The manufacturing headline index rose from 47.7 to 49.6, more than 2 points above expectations of 47.3. Output is back above the 50 level and new orders rose by three points (helped by stronger export orders). Employment is contracting at a much slower pace too. The construction survey total activity index rose from 52.3 to 53.2, above expectations of 51.5. This was all due to civil engineering activity which is now growing again; housing and commercial activity continued to grow but at a weaker pace. Growth in new orders was similar in December to November. The headline business activity index of the services survey rose from 52.1 to 54.0, compared with the consensus view of 51.5. The new business index was up by nearly two points and employment moved back into expansion territory. Business expectations were weaker however, falling to their joint lowest since early 2009.
However, we continue to be bearish on UK prospects in 2012 given from the fallout of euro crisis, whether the PMIs can remain at these levels given the outlook for the euro area (a three quarter length recession) and with the service sector expectations balance weakening is questionable.
ECB Preview
Following the EUR 489bn three-year LTRO, the ECB balance sheet has increased sharply.

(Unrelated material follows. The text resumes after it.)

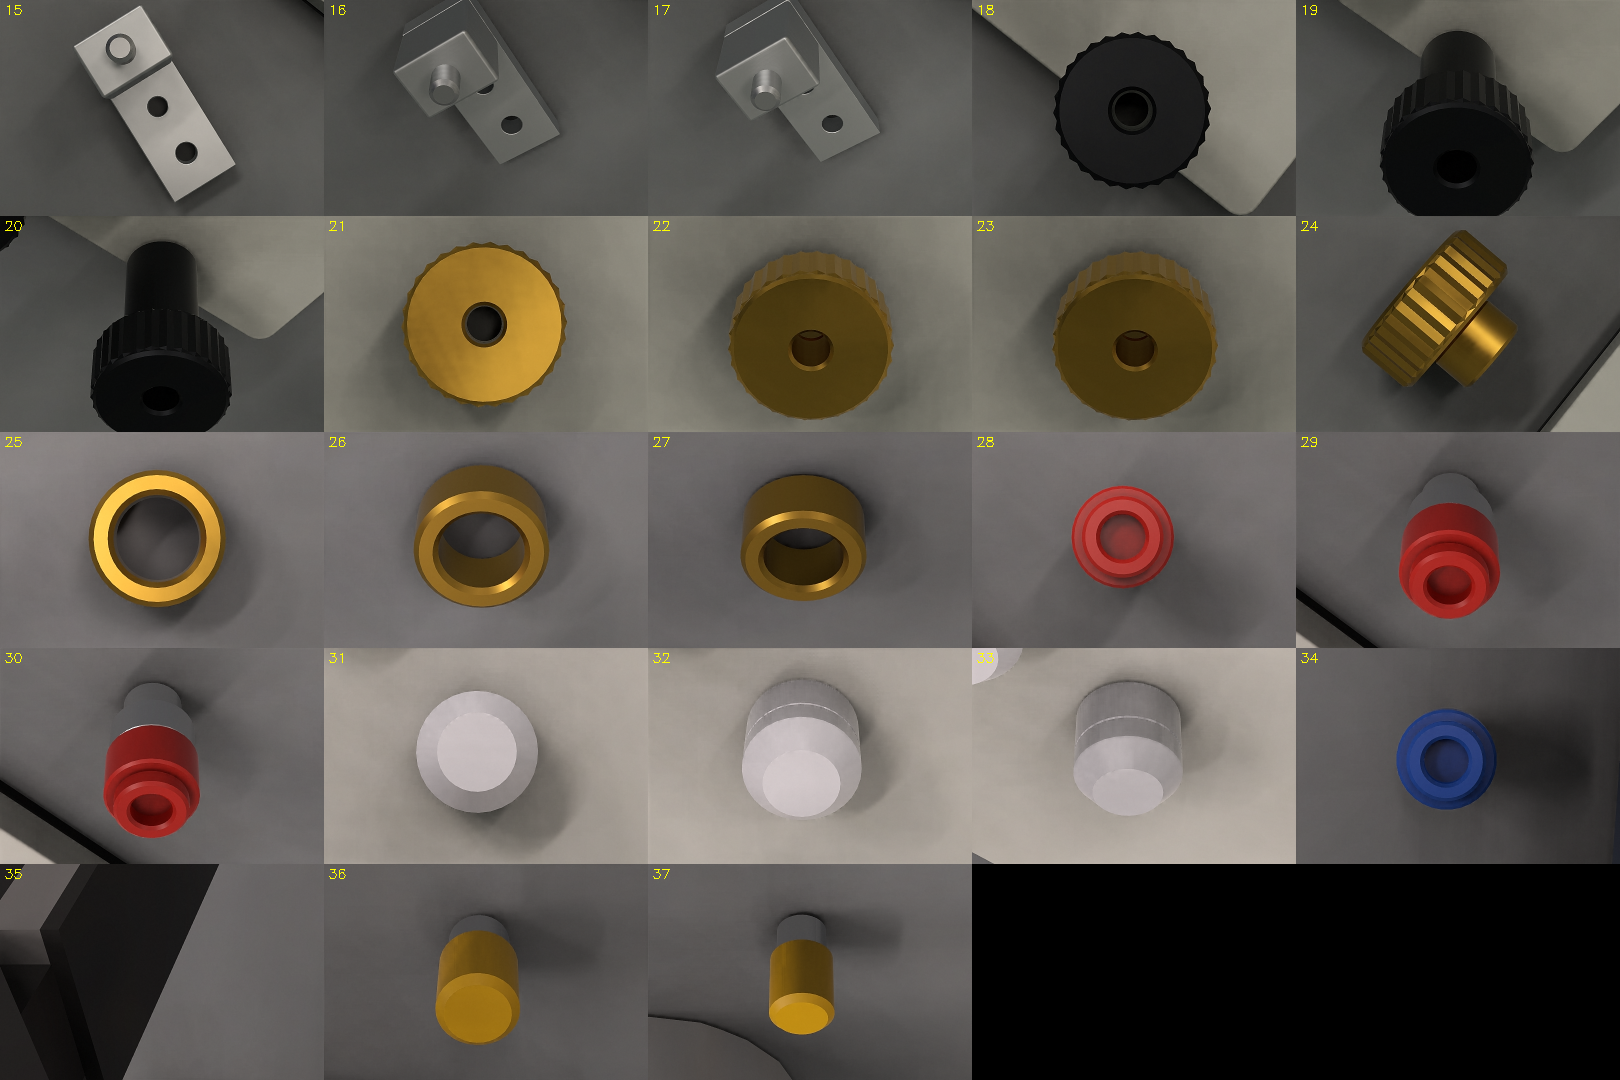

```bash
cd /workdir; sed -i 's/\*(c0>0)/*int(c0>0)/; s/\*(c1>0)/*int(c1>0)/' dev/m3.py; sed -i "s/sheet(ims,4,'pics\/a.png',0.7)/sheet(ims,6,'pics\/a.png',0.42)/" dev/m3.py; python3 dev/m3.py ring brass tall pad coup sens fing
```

But nonetheless we note that less than half of the EUR 489bn represents an increase in the amount of bank funding. In fact the net increase is obtained by deducting the already existing ECB funding for the banks that was rolled into the new threeyear LTRO and hence the net increase was EUR 191 bn.
ECB is now looking at proactive measures to counter the latest rise in Italian and Spainish yields. The sharp slowdown in SMP purchase since August 2010 led to the exponential rise in EU yields. We believe that ECB may continue its SMP purchases to calm the markets but will constantly be under pressure by the council to be selective about the purchase.
The ECB purchases via the SMP slowed in December from an average of EUR 8bn since August to just above EUR 1bn. Following his Bundesbank-esque press conference, we do not see Draghi removing the uncertainty about the ECB’s use of the SMP on 12 January.
EU unemployment: Selective worsening?
The divergence is in differential EU growth is seen in unemployment rates. Siince mid-2007, the unemployment rate has fallen by about 2 percentage points in Germany and increase on average by 7.3 percentage points in the five peripherals (from the 1.5pp increase in Italy to the 11.8pp increase in Spain).
Given differential EU economic health, we expect ECB SMP purchases to be the best way forward till the time EU can achieve fiscal union.
Finally we close this analysis with the technical picture across the forex world.
AUD/USD: Strong topping process
USD/CAD: Matching AUD/USD
USD/CHF: Weakening CHF gives buttress to the Dollar index
SP500: False break?
The bond market data is equally unambiguous about its expectation for 2012.
The story for the German Bunds are same as they consolidate at all time high levels aided by poor EU bond sales as investors seek the safety of the German bonds while at the same time questioning the growth prospects for the world economy.
Conclusion:
1. The economic data from UK and US has been heartening and better than expected exp on the employment front but we are yet to see significant improvement to suggest if there is any actual fundamental improvements. On the contrary, 24 months after the recession hit US and UK, we only see modestly better data than when we first started.
2. FX markets analysis seem to suggest that there is a lot more downside for all RISK trades in 2012 including SP500 and Oil.
3. Bond markets are consolidating at all time highs suggesting an impending crack in risk trades in H1 2012.